Dans Bouche rieuse, Alfred Pellan superpose diverses formes sur un fond composé de trois espaces dominé par une couleur spécifique : du bleu dans le haut, différentes nuances d’ocre au centre, et de vert en bas à droite. Des petites gouttes de peinture raccordent ces trois sections presque monochromes. Elles sont traversées par des lignes noires rigides qui, à première vue, semblent libérées du fardeau du réalisme, mais qui, finalement, ne sont pas complètement abstraites. Au milieu du tableau, ces traits tels des contours composent une forme reconnaissable, soit un oiseau, que l’artiste agrémente d’un grand œil. Ensemble, les lignes de l’animal et de l’œil rappellent la « bouche rieuse » à laquelle le titre fait allusion. Cette composition exemplifie bien les tableaux de Pellan des années parisiennes, au milieu des années 1930, et son intérêt pour le métissage de la figuration et de l’abstraction.

 

Alfred Pellan, Intérieur d’atelier, v.1935, huile sur toile, 38,1 x 55,2 cm, collection privée.

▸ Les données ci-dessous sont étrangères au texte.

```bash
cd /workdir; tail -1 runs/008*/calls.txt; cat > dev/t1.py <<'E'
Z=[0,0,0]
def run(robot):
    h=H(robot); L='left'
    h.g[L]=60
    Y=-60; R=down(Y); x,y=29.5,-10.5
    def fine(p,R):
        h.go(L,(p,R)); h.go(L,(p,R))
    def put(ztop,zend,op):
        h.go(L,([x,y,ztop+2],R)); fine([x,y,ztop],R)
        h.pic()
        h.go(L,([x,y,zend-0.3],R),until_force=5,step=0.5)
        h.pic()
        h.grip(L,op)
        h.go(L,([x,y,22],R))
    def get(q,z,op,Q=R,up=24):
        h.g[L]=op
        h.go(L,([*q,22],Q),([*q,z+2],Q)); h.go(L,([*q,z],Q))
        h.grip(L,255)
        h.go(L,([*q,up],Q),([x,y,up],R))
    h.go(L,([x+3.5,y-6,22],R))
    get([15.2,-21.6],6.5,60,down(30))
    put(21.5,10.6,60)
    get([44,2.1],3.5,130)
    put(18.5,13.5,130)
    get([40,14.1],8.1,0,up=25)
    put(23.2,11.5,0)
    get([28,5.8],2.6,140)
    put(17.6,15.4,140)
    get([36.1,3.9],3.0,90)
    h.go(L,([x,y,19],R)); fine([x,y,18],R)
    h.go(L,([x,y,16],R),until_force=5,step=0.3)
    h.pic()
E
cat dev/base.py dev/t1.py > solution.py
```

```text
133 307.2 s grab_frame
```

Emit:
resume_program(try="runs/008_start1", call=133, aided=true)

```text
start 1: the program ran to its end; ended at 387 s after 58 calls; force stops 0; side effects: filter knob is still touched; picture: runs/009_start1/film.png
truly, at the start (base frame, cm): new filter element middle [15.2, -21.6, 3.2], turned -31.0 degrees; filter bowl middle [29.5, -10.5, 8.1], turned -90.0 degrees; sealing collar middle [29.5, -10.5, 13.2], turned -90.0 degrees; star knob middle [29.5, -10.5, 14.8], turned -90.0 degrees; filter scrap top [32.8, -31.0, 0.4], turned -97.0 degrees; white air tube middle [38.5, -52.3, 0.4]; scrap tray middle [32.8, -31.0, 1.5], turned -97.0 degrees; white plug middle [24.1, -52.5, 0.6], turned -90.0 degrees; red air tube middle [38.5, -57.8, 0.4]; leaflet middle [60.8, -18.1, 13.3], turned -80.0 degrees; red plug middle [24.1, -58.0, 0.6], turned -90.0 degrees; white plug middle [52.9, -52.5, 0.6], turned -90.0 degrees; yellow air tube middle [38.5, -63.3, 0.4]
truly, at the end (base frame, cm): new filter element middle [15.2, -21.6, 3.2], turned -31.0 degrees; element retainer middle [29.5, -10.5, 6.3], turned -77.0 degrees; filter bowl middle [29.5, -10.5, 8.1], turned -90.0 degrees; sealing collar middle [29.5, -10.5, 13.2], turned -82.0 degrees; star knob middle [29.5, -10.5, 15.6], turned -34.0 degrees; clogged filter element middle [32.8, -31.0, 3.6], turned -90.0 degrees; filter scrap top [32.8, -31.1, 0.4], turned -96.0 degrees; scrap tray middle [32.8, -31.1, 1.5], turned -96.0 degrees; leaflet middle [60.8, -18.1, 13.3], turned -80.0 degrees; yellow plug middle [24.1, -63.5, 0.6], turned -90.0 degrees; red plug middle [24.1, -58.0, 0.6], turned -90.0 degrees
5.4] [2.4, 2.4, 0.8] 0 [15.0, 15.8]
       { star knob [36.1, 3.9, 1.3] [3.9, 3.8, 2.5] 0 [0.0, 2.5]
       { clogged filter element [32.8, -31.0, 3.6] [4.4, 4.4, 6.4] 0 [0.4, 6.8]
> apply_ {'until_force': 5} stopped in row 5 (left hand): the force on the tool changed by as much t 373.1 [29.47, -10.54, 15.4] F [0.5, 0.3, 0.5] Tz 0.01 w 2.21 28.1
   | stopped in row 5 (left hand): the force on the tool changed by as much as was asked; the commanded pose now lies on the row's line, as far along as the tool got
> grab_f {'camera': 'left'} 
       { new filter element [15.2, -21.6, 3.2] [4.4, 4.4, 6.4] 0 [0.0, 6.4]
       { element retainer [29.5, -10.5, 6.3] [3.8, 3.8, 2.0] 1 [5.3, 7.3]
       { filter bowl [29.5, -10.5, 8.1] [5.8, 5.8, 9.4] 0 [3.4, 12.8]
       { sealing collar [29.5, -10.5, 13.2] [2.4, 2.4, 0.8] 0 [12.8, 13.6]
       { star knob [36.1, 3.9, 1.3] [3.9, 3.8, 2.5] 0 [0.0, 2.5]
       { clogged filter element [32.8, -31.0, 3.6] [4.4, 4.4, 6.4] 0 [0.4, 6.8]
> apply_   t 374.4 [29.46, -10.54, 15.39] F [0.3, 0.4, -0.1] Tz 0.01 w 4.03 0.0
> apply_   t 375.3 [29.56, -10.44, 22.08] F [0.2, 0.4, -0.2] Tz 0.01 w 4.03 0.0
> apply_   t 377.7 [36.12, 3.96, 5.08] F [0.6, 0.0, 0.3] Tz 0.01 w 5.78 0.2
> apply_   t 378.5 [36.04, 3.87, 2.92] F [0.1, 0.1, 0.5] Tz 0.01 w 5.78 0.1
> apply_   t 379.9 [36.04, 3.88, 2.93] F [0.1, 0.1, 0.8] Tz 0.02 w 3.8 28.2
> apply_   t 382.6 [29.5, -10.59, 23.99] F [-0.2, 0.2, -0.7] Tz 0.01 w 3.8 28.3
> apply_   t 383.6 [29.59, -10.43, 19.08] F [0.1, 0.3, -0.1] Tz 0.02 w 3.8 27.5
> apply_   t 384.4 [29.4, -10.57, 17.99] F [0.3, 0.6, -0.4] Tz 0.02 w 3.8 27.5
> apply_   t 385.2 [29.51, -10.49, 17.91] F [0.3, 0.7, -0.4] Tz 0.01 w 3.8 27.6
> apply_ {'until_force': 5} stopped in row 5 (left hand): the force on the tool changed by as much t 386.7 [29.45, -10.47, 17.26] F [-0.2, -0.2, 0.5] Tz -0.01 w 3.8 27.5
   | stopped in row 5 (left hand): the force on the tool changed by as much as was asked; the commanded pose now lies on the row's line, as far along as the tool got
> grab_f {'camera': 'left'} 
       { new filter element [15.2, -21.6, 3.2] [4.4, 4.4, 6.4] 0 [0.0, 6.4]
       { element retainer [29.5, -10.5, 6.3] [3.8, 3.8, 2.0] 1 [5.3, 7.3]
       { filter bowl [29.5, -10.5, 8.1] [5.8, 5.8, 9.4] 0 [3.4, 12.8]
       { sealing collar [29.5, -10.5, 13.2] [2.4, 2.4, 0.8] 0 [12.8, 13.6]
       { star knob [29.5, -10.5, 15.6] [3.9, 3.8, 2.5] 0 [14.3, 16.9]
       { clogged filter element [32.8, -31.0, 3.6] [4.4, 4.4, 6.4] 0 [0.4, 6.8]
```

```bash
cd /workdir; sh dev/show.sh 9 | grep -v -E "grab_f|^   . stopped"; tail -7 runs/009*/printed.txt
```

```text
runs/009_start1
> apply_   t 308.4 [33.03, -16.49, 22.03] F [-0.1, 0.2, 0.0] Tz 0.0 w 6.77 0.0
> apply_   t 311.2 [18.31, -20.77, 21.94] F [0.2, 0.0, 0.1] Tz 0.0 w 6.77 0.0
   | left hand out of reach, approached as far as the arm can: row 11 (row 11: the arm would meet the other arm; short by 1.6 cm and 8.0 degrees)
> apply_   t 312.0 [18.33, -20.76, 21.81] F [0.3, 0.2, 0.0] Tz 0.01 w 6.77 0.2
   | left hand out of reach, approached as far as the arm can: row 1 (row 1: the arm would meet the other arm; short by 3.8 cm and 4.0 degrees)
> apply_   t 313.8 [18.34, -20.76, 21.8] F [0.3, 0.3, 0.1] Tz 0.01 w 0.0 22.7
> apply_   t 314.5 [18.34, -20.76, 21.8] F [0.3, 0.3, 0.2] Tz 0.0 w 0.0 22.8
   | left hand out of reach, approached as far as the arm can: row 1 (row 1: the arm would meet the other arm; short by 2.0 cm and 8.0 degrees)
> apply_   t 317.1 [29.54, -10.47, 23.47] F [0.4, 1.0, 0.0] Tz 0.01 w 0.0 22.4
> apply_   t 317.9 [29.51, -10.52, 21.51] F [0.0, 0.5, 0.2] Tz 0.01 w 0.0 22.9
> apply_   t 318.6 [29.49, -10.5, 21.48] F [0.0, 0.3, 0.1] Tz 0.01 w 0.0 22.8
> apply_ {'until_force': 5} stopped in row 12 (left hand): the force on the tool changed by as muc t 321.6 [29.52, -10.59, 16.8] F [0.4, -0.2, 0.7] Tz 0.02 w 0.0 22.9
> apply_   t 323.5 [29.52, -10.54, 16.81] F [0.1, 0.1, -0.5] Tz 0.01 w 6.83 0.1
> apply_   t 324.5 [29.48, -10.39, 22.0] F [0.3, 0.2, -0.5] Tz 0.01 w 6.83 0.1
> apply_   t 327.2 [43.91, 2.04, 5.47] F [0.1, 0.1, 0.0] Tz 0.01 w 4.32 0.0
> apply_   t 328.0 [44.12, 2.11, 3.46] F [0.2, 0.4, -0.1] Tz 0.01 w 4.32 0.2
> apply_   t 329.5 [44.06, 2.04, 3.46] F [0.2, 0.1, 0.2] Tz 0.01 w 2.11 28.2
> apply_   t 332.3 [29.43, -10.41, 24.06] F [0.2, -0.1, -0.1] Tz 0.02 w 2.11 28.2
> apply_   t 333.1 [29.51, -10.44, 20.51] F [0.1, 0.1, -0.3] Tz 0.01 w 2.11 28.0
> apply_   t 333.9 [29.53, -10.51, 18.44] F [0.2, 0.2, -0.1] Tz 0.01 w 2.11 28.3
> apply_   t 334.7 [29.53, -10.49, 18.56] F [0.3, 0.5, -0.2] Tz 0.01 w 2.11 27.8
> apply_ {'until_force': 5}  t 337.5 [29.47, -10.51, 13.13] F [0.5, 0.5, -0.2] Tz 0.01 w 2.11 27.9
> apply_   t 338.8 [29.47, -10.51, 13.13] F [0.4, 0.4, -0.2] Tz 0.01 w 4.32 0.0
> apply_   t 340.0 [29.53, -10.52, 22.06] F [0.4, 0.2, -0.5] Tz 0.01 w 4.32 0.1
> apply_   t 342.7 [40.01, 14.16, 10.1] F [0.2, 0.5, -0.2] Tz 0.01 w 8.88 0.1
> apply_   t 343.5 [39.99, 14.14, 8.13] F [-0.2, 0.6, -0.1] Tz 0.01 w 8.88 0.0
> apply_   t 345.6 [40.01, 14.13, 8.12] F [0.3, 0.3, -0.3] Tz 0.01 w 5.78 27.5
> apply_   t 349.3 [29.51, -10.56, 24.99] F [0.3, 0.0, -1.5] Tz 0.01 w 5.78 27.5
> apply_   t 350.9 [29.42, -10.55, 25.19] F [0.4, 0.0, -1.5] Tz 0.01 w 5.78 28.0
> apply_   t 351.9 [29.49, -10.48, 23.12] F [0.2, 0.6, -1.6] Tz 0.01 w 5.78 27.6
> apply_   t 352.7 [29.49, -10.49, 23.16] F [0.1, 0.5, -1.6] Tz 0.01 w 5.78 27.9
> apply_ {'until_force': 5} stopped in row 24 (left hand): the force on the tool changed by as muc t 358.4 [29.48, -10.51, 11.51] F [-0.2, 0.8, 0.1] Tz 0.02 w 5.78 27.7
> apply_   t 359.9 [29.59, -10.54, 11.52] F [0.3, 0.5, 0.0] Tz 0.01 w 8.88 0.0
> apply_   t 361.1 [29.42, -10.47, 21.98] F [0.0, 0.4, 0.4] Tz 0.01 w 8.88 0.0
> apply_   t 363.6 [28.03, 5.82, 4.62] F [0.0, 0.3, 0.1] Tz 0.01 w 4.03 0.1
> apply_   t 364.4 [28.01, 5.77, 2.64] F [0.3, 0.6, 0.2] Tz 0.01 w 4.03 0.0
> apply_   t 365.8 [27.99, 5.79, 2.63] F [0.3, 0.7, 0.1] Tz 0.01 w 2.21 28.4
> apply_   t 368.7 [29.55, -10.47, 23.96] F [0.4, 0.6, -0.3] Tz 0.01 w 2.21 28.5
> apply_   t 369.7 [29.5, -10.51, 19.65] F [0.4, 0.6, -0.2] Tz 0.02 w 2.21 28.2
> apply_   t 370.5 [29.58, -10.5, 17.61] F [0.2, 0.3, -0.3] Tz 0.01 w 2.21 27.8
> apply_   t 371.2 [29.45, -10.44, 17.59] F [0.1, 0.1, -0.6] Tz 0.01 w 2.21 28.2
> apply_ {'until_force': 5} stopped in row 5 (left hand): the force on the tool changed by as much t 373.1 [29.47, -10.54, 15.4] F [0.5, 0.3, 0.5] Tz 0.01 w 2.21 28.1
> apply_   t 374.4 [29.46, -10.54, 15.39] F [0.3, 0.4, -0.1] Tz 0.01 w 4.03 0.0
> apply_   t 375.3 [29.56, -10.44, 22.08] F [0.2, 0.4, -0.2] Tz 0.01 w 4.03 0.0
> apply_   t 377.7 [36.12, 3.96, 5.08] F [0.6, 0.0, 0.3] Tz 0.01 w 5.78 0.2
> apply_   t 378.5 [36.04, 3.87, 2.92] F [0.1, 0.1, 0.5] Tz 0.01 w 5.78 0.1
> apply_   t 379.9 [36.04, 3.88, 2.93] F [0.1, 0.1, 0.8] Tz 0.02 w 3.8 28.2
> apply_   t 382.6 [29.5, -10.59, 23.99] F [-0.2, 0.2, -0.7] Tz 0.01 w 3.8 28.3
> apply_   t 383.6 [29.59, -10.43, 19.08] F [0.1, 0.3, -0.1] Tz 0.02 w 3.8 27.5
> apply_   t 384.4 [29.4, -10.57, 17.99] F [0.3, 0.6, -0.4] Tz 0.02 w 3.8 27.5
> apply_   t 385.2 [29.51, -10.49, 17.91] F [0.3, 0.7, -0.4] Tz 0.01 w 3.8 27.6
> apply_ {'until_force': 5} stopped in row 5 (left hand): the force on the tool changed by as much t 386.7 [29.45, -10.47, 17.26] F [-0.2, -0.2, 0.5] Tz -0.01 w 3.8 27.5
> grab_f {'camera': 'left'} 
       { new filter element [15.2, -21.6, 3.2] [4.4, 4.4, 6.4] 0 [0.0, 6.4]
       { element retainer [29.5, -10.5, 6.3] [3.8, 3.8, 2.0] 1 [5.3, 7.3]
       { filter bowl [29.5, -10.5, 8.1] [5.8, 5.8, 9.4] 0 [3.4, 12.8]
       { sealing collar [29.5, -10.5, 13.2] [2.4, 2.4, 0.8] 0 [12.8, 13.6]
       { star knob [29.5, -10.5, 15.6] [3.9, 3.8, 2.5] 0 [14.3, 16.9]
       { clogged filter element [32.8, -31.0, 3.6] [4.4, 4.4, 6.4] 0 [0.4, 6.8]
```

Avant son arrivée en France, Pellan ne peint que dans un style académique et réaliste. À Paris, cependant, il est captivé par les techniques modernistes qui tentent de réinventer les codes de la représentation. Inspirée par les œuvres de Paul Klee (1879-1940) et de Joan Miró (1893-1983), Bouche rieuse frôle l’abstraction pour mieux imprégner le réel d’un sentiment d’émerveillement et de poésie. Toutefois, si les œuvres de Pellan des années 1930 présentent moins de liens avec la représentation figurative, elles ne sont pas strictement abstraites pour autant. L’abstraction pure est « loin de ses préoccupations », car il estime qu’elle produit une absence de mouvement dans l’art, affirmant : « L’abstraction est une mathématique instinctive, de forme, de volume, de couleur, dans l’espace, c’est l’assainissement de la peinture par la géométrie. »

 

L’œuvre de Pellan trahit un attachement profond à la représentation du monde humain : « J’ai fait beaucoup d’abstractions, disait-il en 1952. Souvent, je commence une toile en termes abstraits, puis la réalité, [et] le côté humain viennent se greffer dessus. » C’est comme si l’artiste tentait de voir jusqu’où il pouvait pousser l’abstraction avant que les objets ne perdent leur sens de la réalité.

 

Dans Bouche rieuse, les lignes représentent plus que le simple contour d’une image bien définie; elles se métamorphosent pour devenir le sujet même du tableau. Elles rompent avec la structure linéaire de l’espace, créant une mouvance contre-diagonale depuis « l’enveloppe » verte dans le coin inférieur droit jusqu’à la curieuse forme de « moulin à vent » dans le haut, à gauche. Ces lignes noires créent donc une impression de mouvement qui contraste avec la rigidité des masses colorées, en même temps qu’elles sont garantes de l’harmonie dynamique entre les éléments disparates.